This morning brought weather. A strong northerly breeze had picked up by the time I started running at 7:30 a.m.. Birds in the woods were particularly hard to hear because the wind through the leaves was quite loud. But I was thankful for that breeze. There was a fresh and aggressive crop of deer flies in the woods. I wore no shirt and dared not stop even to adjust my shoelaces for fear that I would be attacked by a herd of deer flies. Deer flies are slow, stupid and easy to smack, but they also hang out behind your head and neck where it can be hard to reach them. Fortunately I'd worn a bandanna to keep bugs off my bald head, but my back was fair game. And of course you begin imagining there are more insects back there than there really are. It is a guessing game when to try to hit the real deer flies from the imagined ones. I've heard that people have been driven mad by insects in Alaska, and I can see why. When these flies smell blood they get a little frenetic, especially when they sense fresh, thin-skinned suburban blood like mine. I'm probably irresistible fodder. Every fly in the woods hears the battle cry, "Fresh meat! Fresh meat!"
Moving quickly to get out of Fly Purgatory, I pick up the pace along the prairie edge and feel fresh relief in a dose of that northern breeze. The air seems to be speaking its own language, whispering that the recent heat wave was a treat, a temporary state of summer doldrums we had better remember to enjoy. Summer language it still was, but with a Canadian accent.
The wind quieted the normal panoply of yellowthroats singing on the prairie. Either they gave up trying to be heard or their woodsy voices were simply blown south by the wind. I could still hear the chugging songs of marsh wrens at the north end of the slough, and goldfinches were twittering (yes, nature was the original source of twittering) as they dipped and bowed on their way between woods and prairie.
I take the cut-through path from woods to the marsh and encounter another runner coming my way. It is Tim Norris, owner of Spring Bluff Nurseries a couple miles west of Nelson Lake. Go there sometime. His nursery and garden business offer all kinds of prairie plants and annuals for the garden. You will not regret the trip to Bliss Road and Spring Bluff.
Tim and I go waaaay back. We were teammates on the 1971-72 Kaneland High School cross country team that won the school's first ever Little 7 conference title. Small achievements in a big world, but significant enough to draw a flood of friendly memories as we passed. He recognizes me instantly (you never forget a teammate's stride) waving "Hello, Chris" as we were pass in opposite directions.
The sky is so blue above us it is obvious the earth is tripping through eternity in fine fashion. We are barely significant sentient beings searching for a word from God on a Sunday morning. I've run enough miles in my lifetime to circle the earth twice, yet I've not been off the North American continent except for a weird little junket to Hawaii in 1981. So I'm just like one of those stupid deer flies in the woods, going round and round. Looking for fresh meat of one kind or another. We call that business.

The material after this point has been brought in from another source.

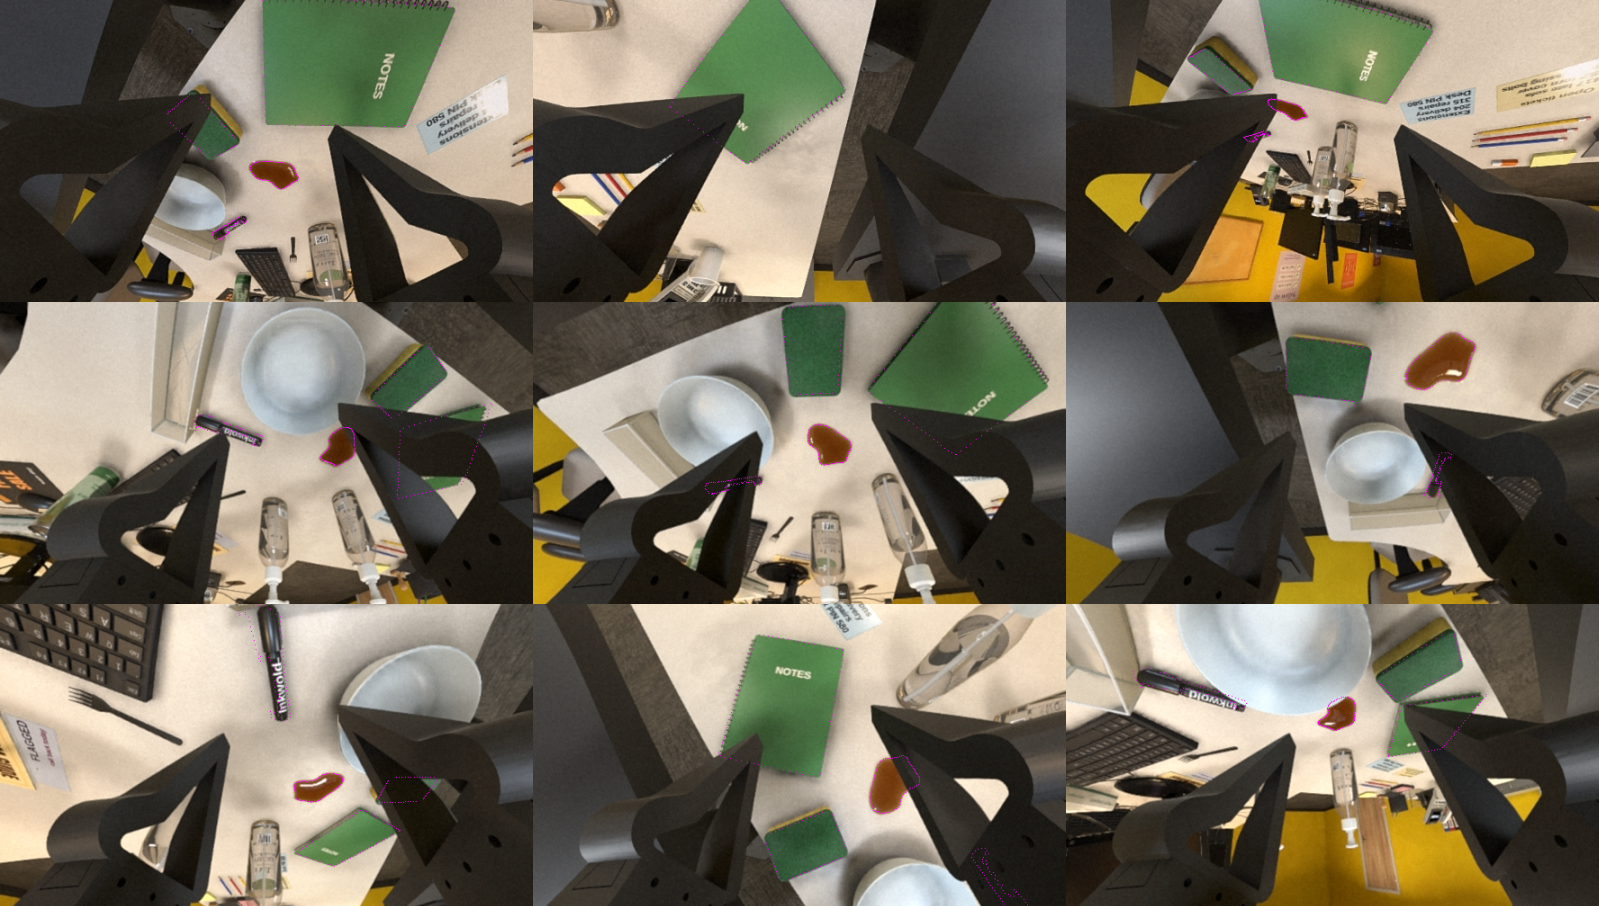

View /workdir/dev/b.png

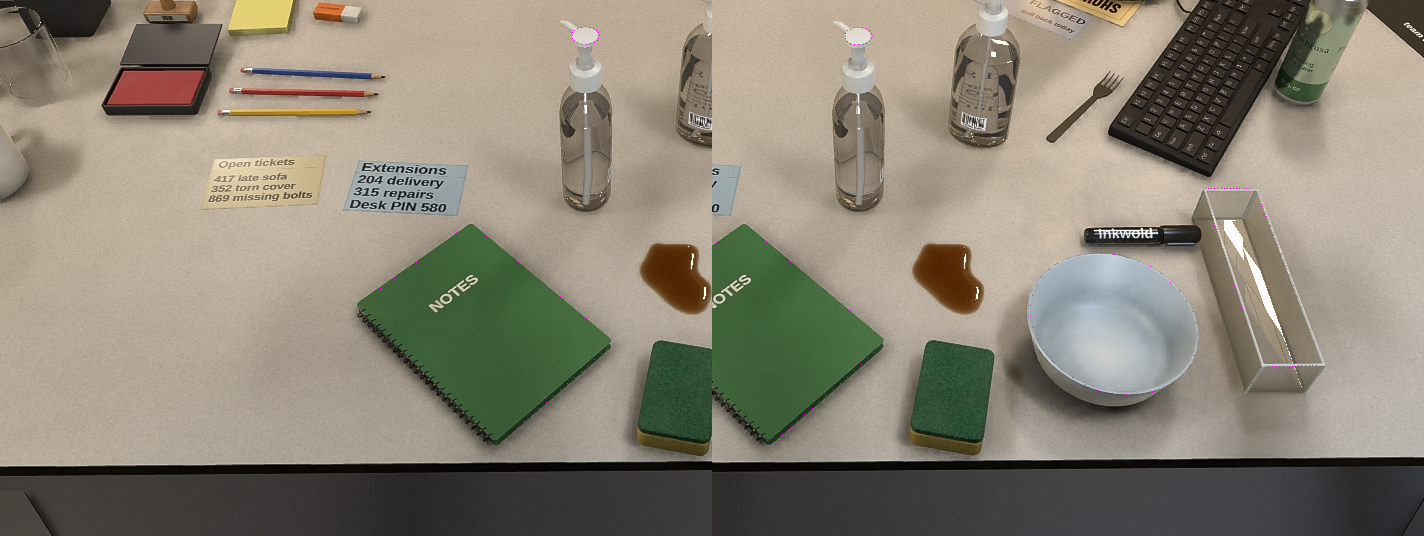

Fortunately I'd left the deer flies behind and could concentrate on looking for birds. There were robins, catbirds, towhees, blue jays, red-wings, warbling vireo, red-eyed vireo and the distant gravelly mumblings of a sandhill crane. We take these local species of birds for granted sometimes, but nature does not. There is only so much June every year, and these birds are all busy feeding their young back in their nests. A barn swallow courses overhead and it makes me think it must be tougher to grab enough bug fodder in a high wind to feed their young back at the barn or house where they made their mud daub nest. I want to tell the swallow I know where there are some juicy deer flies to be eaten, but I do not know if even barn swallows can gulp down that much airborne stubbornness and stupidity.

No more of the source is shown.